Satu pasal mengatur dan memberikan kewenangan yang begitu super body kepada
penyidik BNN. Tapi ada pasal yang lain yang mengakomodir penyidik Polri. Jadi,
ada dua penyidik yakni penyidik Polri dan penyidik BNN.
“Kemudian, SPDP menurut KUHAP harus ke kejaksaan, tetapi menurut undang-undang,
surat pemberitahuan dimulainya penyidikan (SPDP) itu ke BNN. Kita di tingkat
pengacara juga sering berbantah-bantah soal kerancuan undang-undang ini.

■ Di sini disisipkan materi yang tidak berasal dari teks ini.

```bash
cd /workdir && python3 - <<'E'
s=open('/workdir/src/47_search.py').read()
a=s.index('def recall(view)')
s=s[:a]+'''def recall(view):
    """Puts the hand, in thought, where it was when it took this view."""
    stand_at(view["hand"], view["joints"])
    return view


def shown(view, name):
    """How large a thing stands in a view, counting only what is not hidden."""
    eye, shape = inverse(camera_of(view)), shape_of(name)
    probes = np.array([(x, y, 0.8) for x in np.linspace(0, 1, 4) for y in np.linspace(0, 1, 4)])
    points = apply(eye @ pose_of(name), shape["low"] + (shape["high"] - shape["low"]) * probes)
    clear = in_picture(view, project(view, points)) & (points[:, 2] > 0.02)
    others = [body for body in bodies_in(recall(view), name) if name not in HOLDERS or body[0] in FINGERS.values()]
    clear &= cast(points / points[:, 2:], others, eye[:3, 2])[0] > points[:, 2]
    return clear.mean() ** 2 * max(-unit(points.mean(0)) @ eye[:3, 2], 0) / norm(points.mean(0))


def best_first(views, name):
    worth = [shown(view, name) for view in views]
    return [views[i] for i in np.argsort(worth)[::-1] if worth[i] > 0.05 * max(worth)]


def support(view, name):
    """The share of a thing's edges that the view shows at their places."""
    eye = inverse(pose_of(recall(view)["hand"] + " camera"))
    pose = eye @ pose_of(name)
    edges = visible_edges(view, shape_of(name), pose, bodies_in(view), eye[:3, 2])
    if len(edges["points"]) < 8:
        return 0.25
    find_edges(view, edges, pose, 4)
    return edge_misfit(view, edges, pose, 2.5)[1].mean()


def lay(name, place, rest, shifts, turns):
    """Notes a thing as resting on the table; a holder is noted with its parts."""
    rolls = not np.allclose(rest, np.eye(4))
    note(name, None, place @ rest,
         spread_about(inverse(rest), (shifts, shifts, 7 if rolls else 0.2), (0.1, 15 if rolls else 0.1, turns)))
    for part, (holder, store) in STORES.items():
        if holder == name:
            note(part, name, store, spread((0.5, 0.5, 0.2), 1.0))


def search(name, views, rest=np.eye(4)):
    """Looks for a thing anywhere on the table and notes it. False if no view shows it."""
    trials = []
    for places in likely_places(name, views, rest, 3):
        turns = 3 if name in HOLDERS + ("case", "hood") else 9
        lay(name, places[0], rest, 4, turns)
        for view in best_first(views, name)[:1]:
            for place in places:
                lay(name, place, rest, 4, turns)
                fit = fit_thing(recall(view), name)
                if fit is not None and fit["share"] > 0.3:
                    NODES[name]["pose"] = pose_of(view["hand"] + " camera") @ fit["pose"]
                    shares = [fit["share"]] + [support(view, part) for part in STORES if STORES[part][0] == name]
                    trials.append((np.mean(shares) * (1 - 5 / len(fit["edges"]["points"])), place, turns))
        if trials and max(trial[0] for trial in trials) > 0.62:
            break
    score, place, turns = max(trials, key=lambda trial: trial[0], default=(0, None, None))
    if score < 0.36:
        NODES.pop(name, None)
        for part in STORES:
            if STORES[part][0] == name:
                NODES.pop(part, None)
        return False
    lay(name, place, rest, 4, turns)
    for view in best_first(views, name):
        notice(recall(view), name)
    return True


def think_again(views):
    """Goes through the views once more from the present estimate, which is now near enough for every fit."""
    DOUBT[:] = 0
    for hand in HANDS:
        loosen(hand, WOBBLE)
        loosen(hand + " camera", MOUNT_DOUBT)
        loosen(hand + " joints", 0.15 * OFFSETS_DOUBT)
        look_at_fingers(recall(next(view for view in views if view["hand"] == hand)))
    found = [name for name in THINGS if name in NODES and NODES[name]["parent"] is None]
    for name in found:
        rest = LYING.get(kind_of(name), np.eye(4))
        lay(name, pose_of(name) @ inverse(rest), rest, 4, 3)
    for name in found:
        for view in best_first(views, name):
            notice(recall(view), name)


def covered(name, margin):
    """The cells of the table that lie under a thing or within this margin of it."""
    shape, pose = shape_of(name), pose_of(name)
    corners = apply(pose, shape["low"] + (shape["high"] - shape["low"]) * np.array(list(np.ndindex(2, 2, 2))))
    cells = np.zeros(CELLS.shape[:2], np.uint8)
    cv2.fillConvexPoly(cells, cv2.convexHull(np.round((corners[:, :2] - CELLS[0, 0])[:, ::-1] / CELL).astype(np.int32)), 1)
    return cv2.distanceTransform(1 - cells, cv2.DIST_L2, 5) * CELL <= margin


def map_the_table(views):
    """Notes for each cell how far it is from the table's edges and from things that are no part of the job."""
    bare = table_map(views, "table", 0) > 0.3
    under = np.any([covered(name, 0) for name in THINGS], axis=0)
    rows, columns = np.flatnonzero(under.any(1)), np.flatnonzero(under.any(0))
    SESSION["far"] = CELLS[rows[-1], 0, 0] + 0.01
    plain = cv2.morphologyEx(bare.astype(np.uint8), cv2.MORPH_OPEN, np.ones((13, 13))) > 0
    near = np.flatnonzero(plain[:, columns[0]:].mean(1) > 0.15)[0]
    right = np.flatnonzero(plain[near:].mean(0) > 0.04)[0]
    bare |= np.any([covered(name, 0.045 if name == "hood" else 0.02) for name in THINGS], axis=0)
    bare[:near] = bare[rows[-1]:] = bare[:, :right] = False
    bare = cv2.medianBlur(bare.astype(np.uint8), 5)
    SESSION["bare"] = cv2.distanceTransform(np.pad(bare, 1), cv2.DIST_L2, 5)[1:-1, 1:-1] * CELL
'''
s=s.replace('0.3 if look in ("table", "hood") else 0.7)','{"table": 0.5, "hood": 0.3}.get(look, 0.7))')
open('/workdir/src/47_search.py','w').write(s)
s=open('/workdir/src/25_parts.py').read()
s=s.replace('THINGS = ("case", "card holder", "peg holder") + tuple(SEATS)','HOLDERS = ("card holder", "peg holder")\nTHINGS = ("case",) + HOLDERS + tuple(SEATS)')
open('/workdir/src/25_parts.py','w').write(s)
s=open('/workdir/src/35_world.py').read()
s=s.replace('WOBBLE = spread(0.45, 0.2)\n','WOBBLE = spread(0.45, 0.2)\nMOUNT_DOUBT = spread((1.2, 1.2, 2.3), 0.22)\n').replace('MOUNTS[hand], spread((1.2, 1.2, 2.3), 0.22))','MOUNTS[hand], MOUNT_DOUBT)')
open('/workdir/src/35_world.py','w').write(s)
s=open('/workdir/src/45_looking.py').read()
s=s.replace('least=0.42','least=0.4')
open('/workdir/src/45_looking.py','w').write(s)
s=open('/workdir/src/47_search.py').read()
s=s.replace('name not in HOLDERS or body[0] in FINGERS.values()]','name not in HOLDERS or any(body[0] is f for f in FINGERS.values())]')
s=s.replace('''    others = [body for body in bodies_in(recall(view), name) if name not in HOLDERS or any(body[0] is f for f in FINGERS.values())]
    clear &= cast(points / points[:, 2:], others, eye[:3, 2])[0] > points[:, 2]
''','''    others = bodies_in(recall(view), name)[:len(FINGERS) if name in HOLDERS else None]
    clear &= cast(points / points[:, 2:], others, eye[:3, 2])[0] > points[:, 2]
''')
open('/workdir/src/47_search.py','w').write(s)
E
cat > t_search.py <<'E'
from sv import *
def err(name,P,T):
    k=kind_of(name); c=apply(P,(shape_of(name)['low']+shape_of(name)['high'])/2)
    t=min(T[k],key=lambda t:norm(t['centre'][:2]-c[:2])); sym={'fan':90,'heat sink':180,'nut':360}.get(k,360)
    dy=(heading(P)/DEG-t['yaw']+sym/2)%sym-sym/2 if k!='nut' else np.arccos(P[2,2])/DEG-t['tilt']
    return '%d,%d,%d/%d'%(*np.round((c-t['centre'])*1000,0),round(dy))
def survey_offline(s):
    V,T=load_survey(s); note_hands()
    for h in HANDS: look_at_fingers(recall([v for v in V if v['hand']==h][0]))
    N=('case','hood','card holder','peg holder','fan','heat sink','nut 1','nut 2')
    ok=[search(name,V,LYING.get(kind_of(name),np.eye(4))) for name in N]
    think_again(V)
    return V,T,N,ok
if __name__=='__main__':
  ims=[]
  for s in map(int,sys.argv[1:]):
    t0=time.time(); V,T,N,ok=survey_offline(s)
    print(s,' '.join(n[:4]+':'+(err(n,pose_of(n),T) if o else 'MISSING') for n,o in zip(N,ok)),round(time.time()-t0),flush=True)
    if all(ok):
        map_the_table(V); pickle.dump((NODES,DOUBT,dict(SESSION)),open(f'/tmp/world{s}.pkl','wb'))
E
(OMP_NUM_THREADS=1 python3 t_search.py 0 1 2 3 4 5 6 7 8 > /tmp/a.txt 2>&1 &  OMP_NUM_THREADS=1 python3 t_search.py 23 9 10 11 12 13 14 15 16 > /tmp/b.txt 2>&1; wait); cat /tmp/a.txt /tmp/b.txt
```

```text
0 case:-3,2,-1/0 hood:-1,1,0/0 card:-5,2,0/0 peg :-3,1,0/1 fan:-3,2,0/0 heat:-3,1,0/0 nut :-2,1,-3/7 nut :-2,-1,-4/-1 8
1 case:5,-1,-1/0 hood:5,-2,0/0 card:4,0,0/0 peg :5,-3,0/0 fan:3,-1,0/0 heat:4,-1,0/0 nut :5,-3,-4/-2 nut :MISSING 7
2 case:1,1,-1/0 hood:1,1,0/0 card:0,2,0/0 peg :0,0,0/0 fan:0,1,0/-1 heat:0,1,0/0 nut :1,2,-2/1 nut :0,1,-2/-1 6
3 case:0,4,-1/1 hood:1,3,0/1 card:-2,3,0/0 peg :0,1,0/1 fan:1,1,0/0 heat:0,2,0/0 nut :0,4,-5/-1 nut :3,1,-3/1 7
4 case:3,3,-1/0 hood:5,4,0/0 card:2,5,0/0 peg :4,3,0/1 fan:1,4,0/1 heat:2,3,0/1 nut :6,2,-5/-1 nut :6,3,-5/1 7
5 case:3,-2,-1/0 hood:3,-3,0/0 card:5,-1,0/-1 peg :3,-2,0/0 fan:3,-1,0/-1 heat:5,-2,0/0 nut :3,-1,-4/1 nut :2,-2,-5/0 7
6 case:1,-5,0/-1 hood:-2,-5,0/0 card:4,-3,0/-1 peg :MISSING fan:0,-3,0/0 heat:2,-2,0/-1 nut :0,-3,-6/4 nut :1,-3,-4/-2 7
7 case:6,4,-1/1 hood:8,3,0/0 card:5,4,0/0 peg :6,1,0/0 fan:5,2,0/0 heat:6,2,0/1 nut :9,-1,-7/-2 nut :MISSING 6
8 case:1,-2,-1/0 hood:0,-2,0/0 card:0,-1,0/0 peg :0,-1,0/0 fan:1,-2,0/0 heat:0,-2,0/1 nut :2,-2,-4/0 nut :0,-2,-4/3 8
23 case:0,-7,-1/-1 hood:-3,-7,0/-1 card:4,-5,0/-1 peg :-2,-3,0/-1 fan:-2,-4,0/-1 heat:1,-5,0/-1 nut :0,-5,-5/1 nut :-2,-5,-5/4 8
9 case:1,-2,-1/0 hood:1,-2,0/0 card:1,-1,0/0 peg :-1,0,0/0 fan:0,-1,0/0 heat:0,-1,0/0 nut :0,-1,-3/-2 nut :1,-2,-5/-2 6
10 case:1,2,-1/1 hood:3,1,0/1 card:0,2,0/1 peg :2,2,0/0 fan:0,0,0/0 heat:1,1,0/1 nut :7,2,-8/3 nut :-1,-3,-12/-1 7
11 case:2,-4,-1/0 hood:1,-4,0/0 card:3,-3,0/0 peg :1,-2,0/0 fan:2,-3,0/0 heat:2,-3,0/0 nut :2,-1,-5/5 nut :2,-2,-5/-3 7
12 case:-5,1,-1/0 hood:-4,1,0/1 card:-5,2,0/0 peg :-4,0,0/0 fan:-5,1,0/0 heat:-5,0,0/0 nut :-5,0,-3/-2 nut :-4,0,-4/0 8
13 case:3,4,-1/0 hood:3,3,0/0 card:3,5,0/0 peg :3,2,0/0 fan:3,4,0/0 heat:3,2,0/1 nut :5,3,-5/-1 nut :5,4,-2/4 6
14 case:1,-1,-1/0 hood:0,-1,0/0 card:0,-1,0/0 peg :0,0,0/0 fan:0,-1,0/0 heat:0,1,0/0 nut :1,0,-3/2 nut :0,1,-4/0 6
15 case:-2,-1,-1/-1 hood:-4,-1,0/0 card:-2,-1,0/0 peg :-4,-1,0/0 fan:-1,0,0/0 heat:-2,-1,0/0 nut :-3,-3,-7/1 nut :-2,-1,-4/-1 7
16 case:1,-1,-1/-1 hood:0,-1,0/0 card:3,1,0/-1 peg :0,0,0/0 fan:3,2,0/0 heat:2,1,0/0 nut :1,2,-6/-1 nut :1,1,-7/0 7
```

Sebagai salah atu contoh yang barangkali saya akan pakai dengan istilah
pembusukan hukum, yaitu Pasal 54 Undang-undang Nomor 35/2009 mengatakan bahwa
pecandu narkotika wajib menjalani rehabilitasi. Ini imperatif,” katanya.
Sementara, Alo Liliweri dalam pemaparannya menjelaskan, Kasusu Narkoba sekarang
menimbulkan dampak yang dibuat dengan kecemasan, di mana semua orang cemas dan
kalau sekarang kemana-mana bukan takut pada narkoba, tetapi takut jangan-jangan
tas atau dompet begitu lengah dimasukan barang.
“Kita setuju untuk rehab sepanjang, sesuai dengan aturan hukum yang berlaku
bahwa orang ini dengan kondisi seperti ini dengan tingkat kesalahan seperti ini
pantas direhab. Tetapi kalau secara hukum harus di penjara, penjara. Kita tidak
bisa sayang masa depan orang untuk satu jenis kesalahan yang membahayakan
begini banyak orang,” katanya.
Ia setuju rehabislitasi secara sosial kalau memang dipandang orang itu secara
hukum atau apapun tingkat kesalahan atau tingkat kejahatan yang dilakukan, tapi
proses itu disambut baik untuk mengembalikan seseorang yang masih mempunyai
masa depan dan masih berpeluang untuk diperbaiki.
Pemateri dari Polri, Kompol Albert Neno mewakili Direktur Narkoba Polda NTT
dalam pemaparannya menjelaskan, dari pengalaman dari bertugas bagaimana orang
mengalami sakit karena menggunakan narkotika. “Dari hasil
pengungkapan-pengungkapan kita bisa berbicara fakta. Dari situ kita lihat
bagaimana orang ini mengalami kesulitan dan penderitaan yang begitu luar
biasa,” katanya.
Sebelumnya, Direktur Paska Rehabilitasi Komponen Pemerintah Deputi Rehabilitasi
BNN RI, Dominggus Sarambu dalam sambutannya meminta agar masyarakat tidak takut
direhabilitasi dan jangan takut di tangkap aparat karena mereka adalah
pelaksana tugas yang kalau dilihat dalam Undang-undang Nomor 35/2009 yang diinginkan
adalah humanisme dari Undang-undang Nomor 35/2009. “Bahwa masyarakat pengguna
dan penyalahguna harusnya direhabilitasi secara medis dan sosial,” ungkapnya.
Hadir pada kesempatan itu, Kepala BNN Kota Kupang, Martha Salendang, Direktur
Novanto Center, Muhammad Ansor, Lurah Bakunase, Lurah Bakunase 2, wakil Pemkot
Kupang, mahasiswa, tokoh pemuda, dua orang eks rehab serta para Jurnlis.